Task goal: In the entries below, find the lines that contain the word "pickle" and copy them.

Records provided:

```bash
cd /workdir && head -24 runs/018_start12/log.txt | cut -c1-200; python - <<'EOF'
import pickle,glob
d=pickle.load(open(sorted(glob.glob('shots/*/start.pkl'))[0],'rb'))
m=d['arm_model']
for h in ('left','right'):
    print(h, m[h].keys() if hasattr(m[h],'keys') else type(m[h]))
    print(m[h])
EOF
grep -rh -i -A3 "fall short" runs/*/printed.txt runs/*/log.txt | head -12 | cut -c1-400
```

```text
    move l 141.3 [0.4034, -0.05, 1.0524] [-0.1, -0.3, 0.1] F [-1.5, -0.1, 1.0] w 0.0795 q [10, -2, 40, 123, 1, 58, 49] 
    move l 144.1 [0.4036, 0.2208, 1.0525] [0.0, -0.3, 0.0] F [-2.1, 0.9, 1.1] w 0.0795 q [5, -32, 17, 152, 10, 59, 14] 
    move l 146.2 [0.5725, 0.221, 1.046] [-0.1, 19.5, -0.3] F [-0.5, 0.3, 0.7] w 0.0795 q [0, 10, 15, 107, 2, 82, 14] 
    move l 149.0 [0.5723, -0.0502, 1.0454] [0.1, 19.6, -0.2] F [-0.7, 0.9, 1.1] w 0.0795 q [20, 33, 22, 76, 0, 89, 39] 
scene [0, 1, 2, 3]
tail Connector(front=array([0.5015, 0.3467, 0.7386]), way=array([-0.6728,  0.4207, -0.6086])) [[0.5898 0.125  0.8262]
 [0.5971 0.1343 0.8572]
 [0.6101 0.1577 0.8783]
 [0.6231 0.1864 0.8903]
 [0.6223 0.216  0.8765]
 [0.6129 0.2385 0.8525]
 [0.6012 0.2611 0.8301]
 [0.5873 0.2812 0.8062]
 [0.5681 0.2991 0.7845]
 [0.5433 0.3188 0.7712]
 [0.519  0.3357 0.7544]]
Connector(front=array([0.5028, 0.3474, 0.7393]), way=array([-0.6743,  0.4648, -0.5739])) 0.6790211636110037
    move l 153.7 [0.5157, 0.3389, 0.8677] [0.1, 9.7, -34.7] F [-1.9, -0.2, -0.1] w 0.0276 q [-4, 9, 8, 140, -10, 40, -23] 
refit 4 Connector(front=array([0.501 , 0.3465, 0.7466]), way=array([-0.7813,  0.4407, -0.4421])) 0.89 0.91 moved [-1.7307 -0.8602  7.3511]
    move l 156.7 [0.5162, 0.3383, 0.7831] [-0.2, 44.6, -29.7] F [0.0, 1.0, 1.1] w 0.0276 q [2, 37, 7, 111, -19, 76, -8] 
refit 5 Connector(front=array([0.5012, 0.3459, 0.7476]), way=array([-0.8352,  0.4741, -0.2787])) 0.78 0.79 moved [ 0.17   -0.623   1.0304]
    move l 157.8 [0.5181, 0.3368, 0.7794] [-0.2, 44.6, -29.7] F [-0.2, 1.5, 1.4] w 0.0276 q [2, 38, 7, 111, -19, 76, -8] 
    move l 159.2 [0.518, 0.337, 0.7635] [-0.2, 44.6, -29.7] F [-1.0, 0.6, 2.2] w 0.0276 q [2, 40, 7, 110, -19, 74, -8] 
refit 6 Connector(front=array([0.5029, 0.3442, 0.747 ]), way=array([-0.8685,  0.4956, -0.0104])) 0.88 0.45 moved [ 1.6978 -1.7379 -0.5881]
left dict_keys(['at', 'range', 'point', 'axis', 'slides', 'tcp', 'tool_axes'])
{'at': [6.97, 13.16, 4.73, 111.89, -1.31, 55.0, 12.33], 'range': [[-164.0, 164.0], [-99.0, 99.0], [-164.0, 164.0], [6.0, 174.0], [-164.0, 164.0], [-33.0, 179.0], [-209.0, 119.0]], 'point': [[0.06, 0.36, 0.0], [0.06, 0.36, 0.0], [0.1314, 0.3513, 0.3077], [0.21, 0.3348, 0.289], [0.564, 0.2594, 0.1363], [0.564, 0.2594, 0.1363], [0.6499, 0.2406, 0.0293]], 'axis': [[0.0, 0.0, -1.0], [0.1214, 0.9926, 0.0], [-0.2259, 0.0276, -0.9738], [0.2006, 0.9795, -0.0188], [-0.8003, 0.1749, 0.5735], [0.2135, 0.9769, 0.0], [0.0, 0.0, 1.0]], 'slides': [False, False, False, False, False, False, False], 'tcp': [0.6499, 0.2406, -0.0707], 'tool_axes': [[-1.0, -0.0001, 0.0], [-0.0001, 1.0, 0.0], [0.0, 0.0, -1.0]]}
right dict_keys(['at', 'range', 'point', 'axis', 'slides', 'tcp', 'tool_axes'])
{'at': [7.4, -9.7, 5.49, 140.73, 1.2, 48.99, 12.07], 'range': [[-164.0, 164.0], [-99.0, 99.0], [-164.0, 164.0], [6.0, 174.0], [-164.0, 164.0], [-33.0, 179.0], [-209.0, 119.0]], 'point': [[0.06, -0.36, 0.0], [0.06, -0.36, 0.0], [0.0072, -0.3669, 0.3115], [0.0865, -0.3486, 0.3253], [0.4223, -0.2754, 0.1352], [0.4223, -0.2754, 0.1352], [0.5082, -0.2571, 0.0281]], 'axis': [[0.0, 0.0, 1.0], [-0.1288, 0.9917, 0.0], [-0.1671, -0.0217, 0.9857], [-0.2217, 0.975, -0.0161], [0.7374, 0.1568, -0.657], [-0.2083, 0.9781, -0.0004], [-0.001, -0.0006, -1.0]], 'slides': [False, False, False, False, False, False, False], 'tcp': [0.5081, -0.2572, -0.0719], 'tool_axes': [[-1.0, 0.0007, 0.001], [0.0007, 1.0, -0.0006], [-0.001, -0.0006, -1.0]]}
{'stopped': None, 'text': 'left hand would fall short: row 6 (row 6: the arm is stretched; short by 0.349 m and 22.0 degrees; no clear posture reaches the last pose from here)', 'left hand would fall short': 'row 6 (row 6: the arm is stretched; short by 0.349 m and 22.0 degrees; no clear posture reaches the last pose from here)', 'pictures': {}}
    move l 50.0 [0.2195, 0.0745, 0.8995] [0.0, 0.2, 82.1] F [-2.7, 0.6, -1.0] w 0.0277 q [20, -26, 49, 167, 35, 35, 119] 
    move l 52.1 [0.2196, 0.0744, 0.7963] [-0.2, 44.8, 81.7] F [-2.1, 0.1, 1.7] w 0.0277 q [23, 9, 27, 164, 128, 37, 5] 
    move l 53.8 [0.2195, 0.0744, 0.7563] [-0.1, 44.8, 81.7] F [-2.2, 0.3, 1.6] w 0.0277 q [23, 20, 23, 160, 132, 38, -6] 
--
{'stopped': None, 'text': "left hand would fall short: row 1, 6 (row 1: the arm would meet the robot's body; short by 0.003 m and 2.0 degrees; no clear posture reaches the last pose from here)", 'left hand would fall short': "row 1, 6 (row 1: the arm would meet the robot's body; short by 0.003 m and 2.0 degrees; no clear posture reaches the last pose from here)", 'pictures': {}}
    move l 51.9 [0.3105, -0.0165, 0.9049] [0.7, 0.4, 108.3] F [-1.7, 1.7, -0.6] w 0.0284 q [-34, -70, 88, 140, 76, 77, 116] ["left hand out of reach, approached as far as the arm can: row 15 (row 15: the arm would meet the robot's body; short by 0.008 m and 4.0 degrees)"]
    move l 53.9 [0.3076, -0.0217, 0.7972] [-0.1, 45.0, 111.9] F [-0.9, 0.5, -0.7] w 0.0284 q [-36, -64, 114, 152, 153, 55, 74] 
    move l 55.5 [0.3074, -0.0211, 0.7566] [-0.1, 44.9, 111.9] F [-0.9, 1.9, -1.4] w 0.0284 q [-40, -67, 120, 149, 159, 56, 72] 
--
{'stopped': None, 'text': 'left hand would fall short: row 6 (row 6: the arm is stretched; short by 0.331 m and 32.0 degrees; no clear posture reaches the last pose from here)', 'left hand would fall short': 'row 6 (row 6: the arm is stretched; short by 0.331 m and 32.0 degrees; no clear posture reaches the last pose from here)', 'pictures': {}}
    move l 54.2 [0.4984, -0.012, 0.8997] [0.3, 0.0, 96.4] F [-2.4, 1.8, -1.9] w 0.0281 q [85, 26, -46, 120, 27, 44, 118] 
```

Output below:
import pickle,glob
d=pickle.load(open(sorted(glob.glob('shots/*/start.pkl'))[0],'rb'))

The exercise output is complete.